Светло стало прямо перед ними, точно полная луна сошла в подземный мир и рассыпала окрест свои серебристые лучи, которые пусть ненамного, но раздвинули пределы могильного мрака.
— Здравствуй, дедушка, — ласково сказала Соня, подавшись вперед. Тогда свет обрел форму, и все увидели высокого благообразного старика, облаченного (не просто одетого, но именно облаченного) в свободную хламиду, отливавшую серебристым и голубоватым. С аккуратно зачесанными назад снежно-белыми волосами и бородой, формой напоминавшей застывшие струи седого от пены водопада, резко контрастировали лохматые брови, в которых заметны были отдельные пепельно-серые волоски. А пронзительные угольно-черные зрачки глаз словно вообще существовали отдельно от лица.
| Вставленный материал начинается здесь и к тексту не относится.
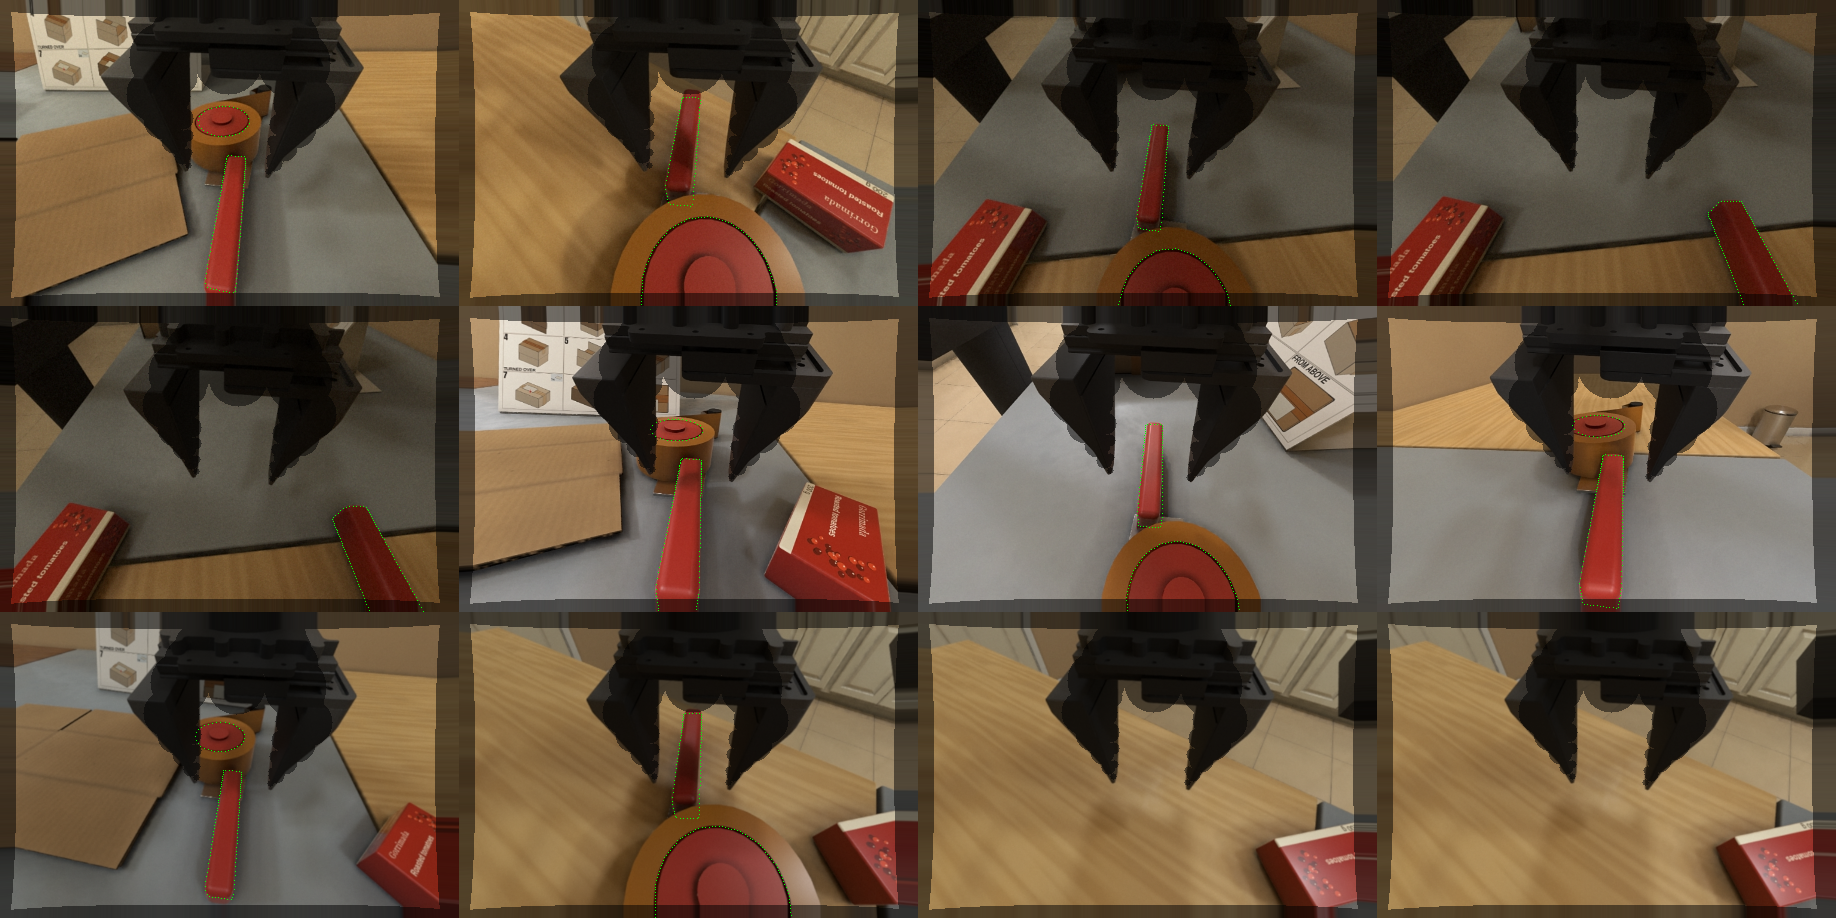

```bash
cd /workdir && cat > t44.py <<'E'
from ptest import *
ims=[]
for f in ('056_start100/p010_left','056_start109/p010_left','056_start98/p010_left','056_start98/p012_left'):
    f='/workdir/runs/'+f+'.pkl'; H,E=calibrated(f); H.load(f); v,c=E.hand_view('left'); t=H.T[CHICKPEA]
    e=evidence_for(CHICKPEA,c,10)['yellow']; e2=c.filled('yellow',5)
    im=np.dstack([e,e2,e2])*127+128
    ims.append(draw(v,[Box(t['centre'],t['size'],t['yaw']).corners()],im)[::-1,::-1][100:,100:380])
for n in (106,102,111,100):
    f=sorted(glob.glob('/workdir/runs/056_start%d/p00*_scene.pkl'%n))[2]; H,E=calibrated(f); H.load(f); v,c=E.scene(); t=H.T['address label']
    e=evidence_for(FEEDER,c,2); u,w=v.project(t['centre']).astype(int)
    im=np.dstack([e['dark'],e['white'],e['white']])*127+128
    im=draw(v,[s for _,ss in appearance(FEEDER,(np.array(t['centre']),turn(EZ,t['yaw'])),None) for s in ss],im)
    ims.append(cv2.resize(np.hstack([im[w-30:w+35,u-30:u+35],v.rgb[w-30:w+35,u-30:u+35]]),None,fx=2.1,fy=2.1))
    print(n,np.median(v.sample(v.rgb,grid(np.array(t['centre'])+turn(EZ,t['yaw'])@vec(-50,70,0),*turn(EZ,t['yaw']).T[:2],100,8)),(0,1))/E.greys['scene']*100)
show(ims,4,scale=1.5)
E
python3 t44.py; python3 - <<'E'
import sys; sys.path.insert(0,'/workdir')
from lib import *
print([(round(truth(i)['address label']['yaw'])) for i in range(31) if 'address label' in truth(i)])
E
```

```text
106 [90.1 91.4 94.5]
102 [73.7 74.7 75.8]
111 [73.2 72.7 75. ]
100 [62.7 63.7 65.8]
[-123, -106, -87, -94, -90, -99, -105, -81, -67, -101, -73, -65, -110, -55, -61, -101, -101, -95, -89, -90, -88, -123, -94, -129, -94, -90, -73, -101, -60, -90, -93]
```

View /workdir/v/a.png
— Оч-чень приятно, — Миша поклонился старику с самым серьезным видом.
— Да, конечно... Борох Бин... Бинцху... — Юра так и не смог верно выговорить отчество и неловко умолк. Старик слегка нахмурился, запустил толстые узловатые пальцы в свои сияющие белизной волосы, затем скрестил руки на груди и ответил:
— Мне также очень приятно, — и наконец с неудовольствием обратился к Соне: — Но зачем забивать несчастную голову такого молодого человека мудреными словами?
— Юра сам этого захотел, — ответила девушка. Старик погладил выпуклый лоб и сказал:
— Тогда вот что, молодой человек: зовите меня просто Борисом Петровичем или как вам еще нравится, только не пытайтесь насиловать собственный язык, пожалуйста. Борух Ставский погиб в сорок первом, и я уже все равно не он. Договорились?
— Спасибо, Борис Петрович, — с облегчением выдохнул Юра.
— Кстати, Миша, — представился гитарист.
— А я Мыша... то есть Мышка. То есть Маша, — девица неловко и как-то заискивающе улыбнулась.
— Мария. Госпожа. Превосходно, — старик одобрительно кивнул.
— Да чего вы! Какая там госпожа. Я эта... Ну, которая... — Мышка сильно смутилась и принялась крутить большие пуговицы своего жалкого пальтишка, чтобы хоть чем-нибудь занять невольно задрожавшие пальцы. Выручил Миша. Он заиграл веселую плясовую, девица встрепенулась и пропела первую строфу частушки:
— По деревне я прошлась,
Космонахту отдалась!
Гитарист подхватил, и вдвоем они весело рявкнули:
— Ух ты! Ах ты!
Все мы космонахты!
Однако Мышка немедленно смутилась пуще прежнего, словно нецензурно выругавшаяся в присутствии родителей девчонка.
— Поверьте, Маша, имена даются нам не просто так, хотя собственно Марией вы уже перестали быть, — назидательно произнес Борух Пинхусович.
— Да ну, чего там, — девица неловко шмыгнула носом.
— И я чувствую, эта проблема волнует вас меньше всего, а вот у вас, — старик доброжелательно взглянул на Юру, — к сожалению, проблема гораздо более серьезная.
Юноша был неприятно поражен: и Миша, и Борух Пинхусович безошибочно угадали в нем возмутителя их спокойствия. Неужели весь Бабий Яр видит его бессилие и растерянность! А вдруг хуже того — видит и смеется над ним?!